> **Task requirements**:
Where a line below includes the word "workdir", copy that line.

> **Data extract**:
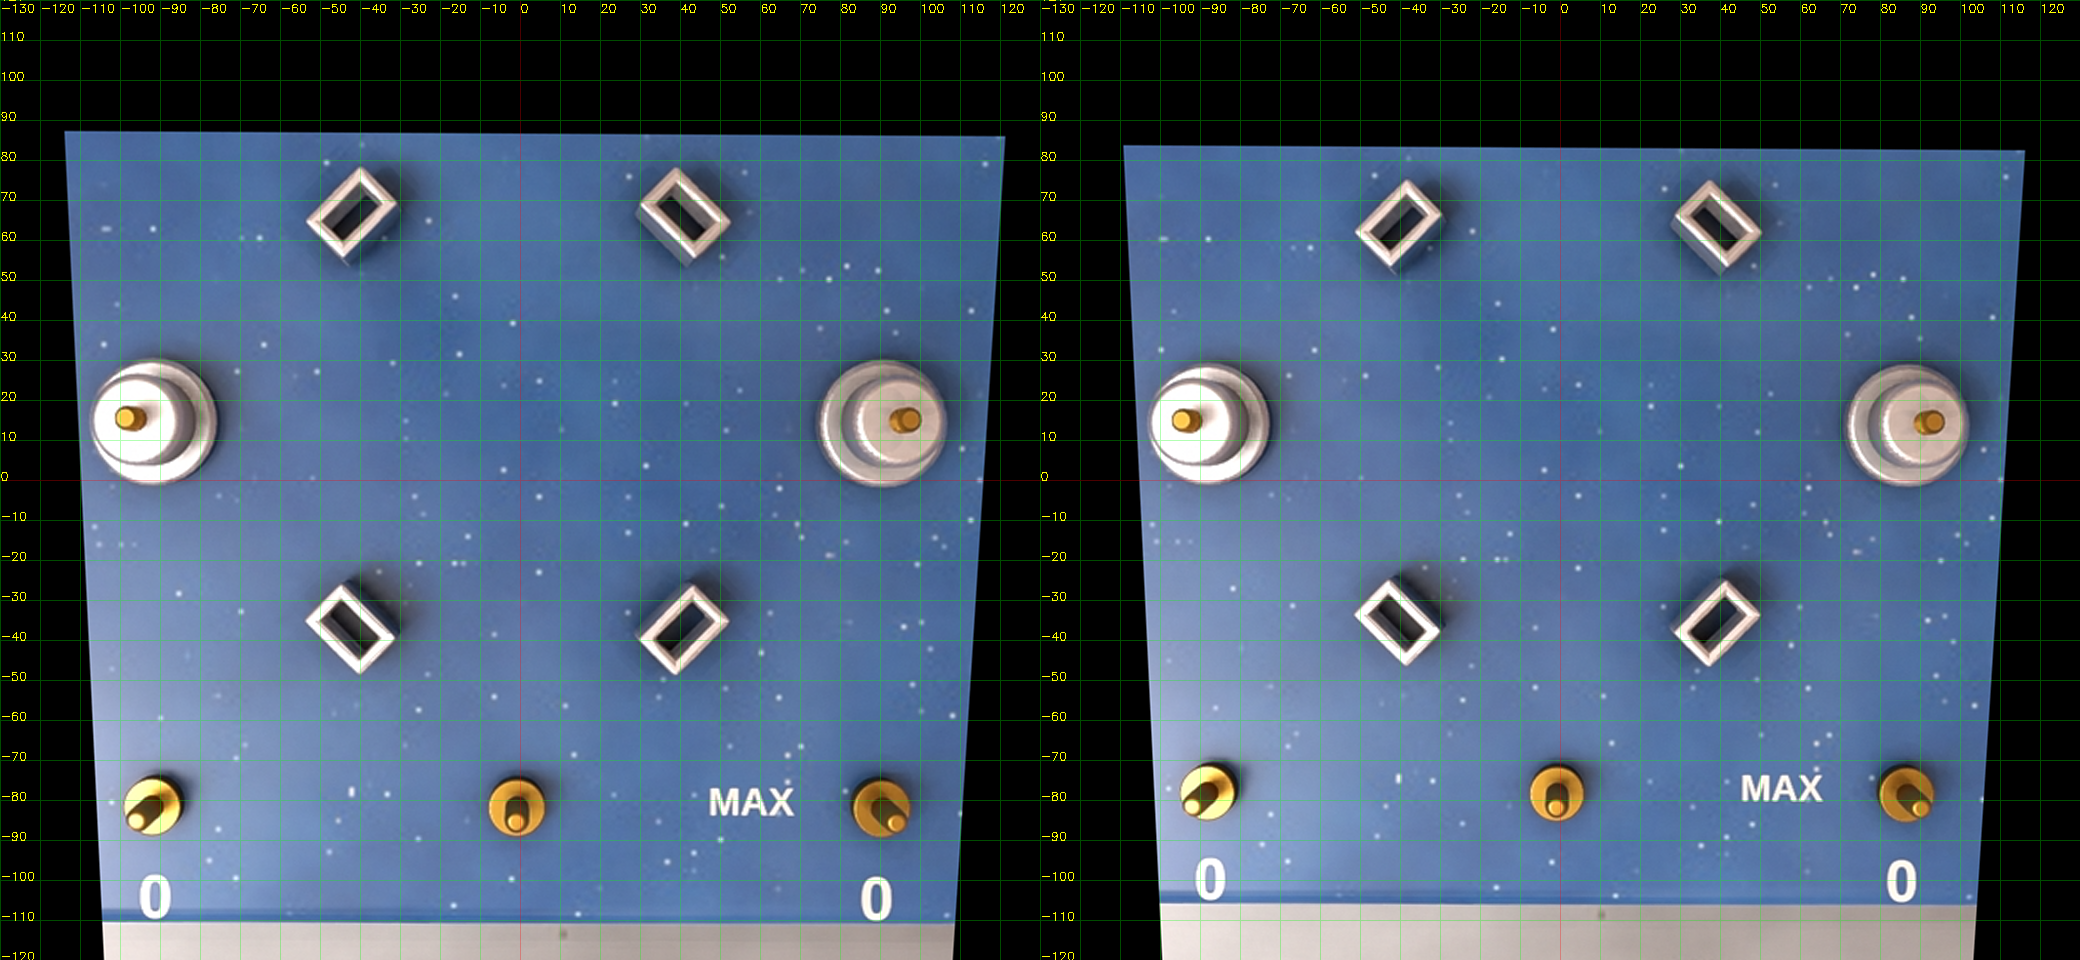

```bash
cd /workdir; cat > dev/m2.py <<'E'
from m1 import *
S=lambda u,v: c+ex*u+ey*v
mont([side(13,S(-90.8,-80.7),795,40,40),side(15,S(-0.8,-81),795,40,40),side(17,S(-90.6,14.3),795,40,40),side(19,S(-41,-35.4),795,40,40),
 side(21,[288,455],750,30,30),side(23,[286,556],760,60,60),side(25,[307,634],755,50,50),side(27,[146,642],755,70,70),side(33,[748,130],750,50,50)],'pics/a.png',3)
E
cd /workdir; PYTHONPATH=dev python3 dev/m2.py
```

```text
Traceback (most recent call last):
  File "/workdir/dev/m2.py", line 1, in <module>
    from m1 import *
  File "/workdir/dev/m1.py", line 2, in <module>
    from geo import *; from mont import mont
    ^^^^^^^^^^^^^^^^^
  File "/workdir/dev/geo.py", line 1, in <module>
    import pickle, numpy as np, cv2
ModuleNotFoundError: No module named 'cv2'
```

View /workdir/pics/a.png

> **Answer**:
cd /workdir; cat > dev/m2.py <<'E'
cd /workdir; PYTHONPATH=dev python3 dev/m2.py
  File "/workdir/dev/m2.py", line 1, in <module>
  File "/workdir/dev/m1.py", line 2, in <module>
  File "/workdir/dev/geo.py", line 1, in <module>
View /workdir/pics/a.png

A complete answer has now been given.